Если не мне, то другим людям она уже приходила в голову.
— Разве ты не помнишь, милая моя дурнушка, — спросила я себя, глядя в зеркало, — что говорила миссис Вудкорт о твоем замужестве, когда ты еще не была рябой?..
Быть может, это имя напомнило мне о… засушенных цветах.
Теперь лучше было расстаться с ними.
Конечно, они хранились лишь в память о том, что совсем прошло и кончилось, но все-таки лучше было с ними расстаться.
Они были заложены в книгу, которая стояла на полке в соседней комнате — нашей гостиной, отделявшей спальню Ады от моей.
Я взяла свечу и, стараясь не шуметь, пошла туда за этой книгой.
Сняв ее с полки, я заглянула в открытую дверь, увидела, что моя милая красавица спит, и тихонько прокралась к ней, чтобы поцеловать ее.

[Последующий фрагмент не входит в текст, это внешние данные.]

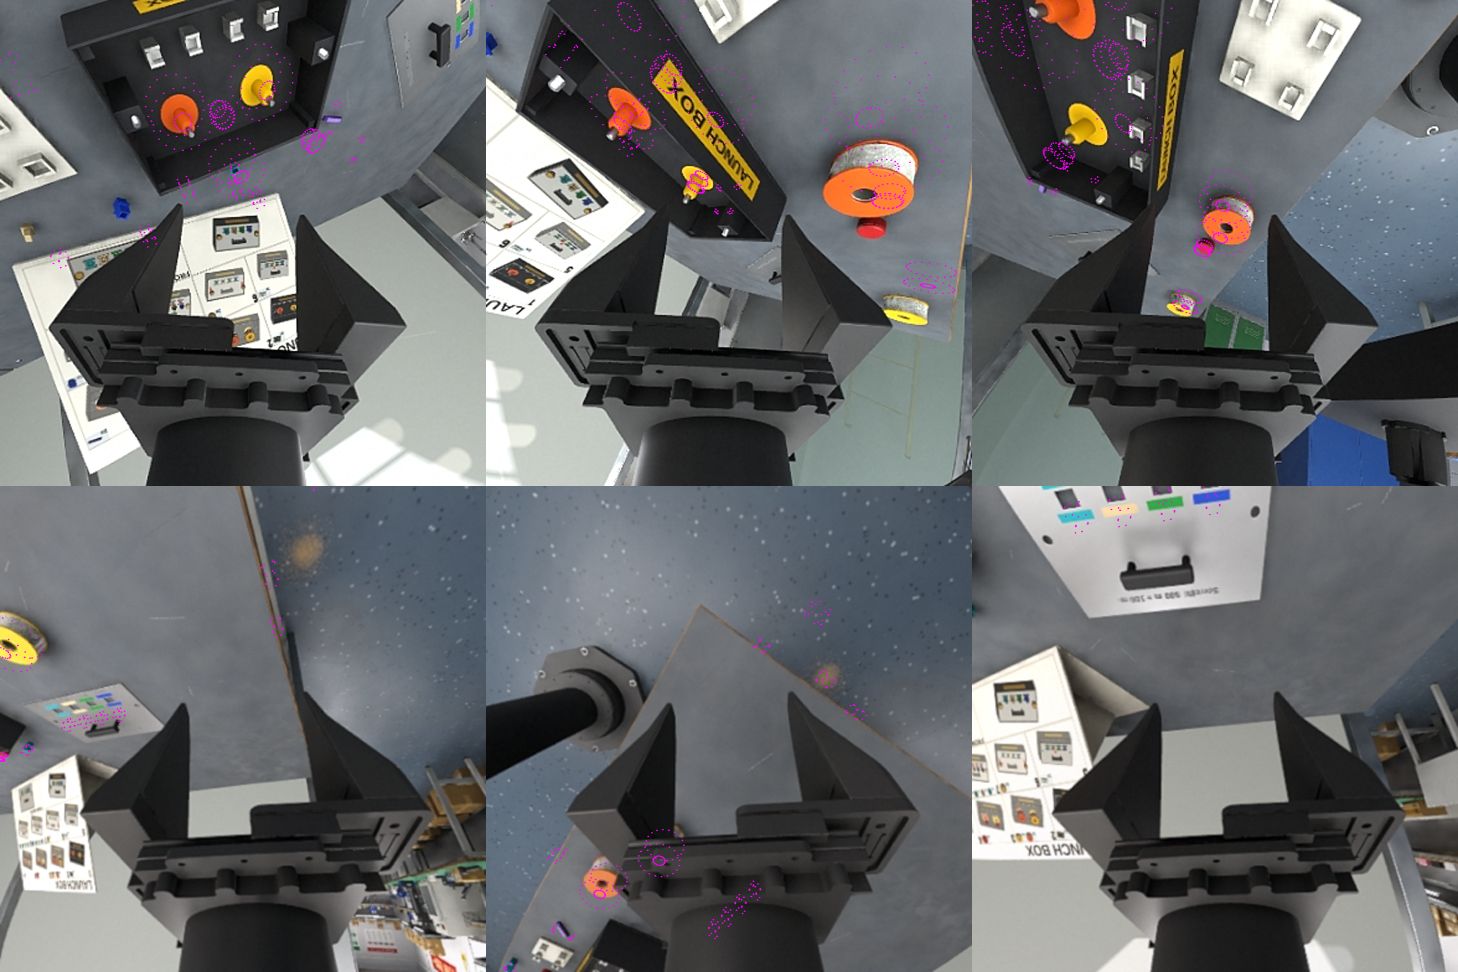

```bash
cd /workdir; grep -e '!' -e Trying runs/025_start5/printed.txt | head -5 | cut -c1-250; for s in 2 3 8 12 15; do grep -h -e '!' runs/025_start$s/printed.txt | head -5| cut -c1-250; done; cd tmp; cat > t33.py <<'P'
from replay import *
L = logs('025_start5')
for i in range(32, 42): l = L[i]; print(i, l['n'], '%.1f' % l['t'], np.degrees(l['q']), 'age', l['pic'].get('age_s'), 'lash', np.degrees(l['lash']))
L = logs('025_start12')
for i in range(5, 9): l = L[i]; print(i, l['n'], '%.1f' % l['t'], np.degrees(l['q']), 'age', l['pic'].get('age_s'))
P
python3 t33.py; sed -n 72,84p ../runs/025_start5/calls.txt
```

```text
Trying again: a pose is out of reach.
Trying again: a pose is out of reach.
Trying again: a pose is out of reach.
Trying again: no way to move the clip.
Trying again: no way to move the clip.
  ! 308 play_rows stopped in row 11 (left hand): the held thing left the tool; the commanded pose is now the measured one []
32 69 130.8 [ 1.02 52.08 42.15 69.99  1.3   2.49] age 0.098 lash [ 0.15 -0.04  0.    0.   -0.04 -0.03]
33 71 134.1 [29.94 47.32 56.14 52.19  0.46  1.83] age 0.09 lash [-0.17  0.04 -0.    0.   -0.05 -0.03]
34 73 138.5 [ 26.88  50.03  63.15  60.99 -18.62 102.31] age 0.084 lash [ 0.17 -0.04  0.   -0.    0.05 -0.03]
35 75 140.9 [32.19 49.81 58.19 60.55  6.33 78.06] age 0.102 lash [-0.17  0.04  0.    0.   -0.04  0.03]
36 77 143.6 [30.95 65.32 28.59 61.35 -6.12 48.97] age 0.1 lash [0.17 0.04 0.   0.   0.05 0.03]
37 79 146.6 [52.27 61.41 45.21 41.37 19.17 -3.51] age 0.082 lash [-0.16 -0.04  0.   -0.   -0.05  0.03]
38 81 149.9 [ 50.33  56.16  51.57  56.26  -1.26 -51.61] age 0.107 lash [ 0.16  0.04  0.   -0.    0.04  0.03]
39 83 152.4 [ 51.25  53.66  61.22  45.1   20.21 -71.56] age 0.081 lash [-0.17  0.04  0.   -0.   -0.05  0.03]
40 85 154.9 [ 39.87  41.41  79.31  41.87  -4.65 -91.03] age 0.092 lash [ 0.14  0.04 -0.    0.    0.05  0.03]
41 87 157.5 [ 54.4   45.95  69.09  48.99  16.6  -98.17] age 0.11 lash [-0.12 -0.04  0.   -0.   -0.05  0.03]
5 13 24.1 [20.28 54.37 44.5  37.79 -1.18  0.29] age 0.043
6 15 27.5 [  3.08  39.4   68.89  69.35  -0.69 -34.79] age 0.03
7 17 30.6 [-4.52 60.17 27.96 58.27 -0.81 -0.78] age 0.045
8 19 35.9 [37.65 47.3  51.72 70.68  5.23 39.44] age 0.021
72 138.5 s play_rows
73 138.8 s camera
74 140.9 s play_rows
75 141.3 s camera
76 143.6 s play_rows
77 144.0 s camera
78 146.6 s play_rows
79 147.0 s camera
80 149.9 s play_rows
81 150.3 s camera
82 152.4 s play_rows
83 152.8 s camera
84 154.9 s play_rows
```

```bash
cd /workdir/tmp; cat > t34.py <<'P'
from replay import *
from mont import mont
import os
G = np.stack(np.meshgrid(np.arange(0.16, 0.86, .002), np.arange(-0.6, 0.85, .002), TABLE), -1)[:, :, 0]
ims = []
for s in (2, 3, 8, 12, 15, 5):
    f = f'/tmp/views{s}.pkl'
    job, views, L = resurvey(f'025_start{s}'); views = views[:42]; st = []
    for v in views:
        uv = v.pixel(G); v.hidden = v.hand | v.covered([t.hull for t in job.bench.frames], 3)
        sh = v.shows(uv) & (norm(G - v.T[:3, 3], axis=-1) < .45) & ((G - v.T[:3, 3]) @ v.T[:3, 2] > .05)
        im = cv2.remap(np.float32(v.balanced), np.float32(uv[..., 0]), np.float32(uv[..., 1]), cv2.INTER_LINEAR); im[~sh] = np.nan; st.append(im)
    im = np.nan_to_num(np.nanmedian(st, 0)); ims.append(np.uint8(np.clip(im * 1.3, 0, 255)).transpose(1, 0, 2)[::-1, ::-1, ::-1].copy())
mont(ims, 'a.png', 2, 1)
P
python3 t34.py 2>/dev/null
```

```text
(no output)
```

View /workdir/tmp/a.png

Я знаю, что это была слабость, и плакать мне было совершенно не от чего, но я все-таки уронила слезу на ее милое личико, потом другую, еще и еще.
Слабость еще большая — я вынула засохшие цветы и на мгновение приложила их к губам Ады.
Я думала о ее любви к Ричарду… хотя, в сущности, цветы не имели к этому никакого отношения.
Потом я принесла их в свою комнату, сожгла на свечке, и они мгновенно обратились в пепел.
Наутро, сойдя в столовую к первому завтраку, я нашла опекуна таким же, как всегда, — по-прежнему искренним, откровенным и непринужденным.
В его обращении со мной не чувствовалось ни малейшей натянутости; не было ее (или мне так казалось) и в моем обращении с ним.
В это утро я несколько раз оставалась с ним вдвоем и думала тогда, что он, вероятно, сейчас заговорит со мной о письме; но об этом он не сказал ни слова.
Не сказал ни на другое утро, ни на следующий день, ни в один из тех дней, которые прожил у нас мистер Скимпол, задержавшийся в Холодном доме на целую неделю.
Я каждый день ждала, что опекун заговорит со мной о письме, но он молчал.
Тогда я стала волноваться и решила, что мне следует написать ответ.
По вечерам, оставшись одна в своей комнате, я не раз пыталась приняться за него, но не могла даже начать как следует — что бы я ни написала, все мне не нравилось, и каждый вечер я думала, что лучше подождать еще денек.
Так я прождала еще семь дней, но опекун по-прежнему ничего не говорил.
Наконец, как-то раз после обеда, когда мистер Скимпол уже уехал, а мы трое собирались покататься верхом, я переоделась раньше Ады и, спустившись в гостиную, подошла к опекуну, который стоял ко мне спиной и смотрел в окно.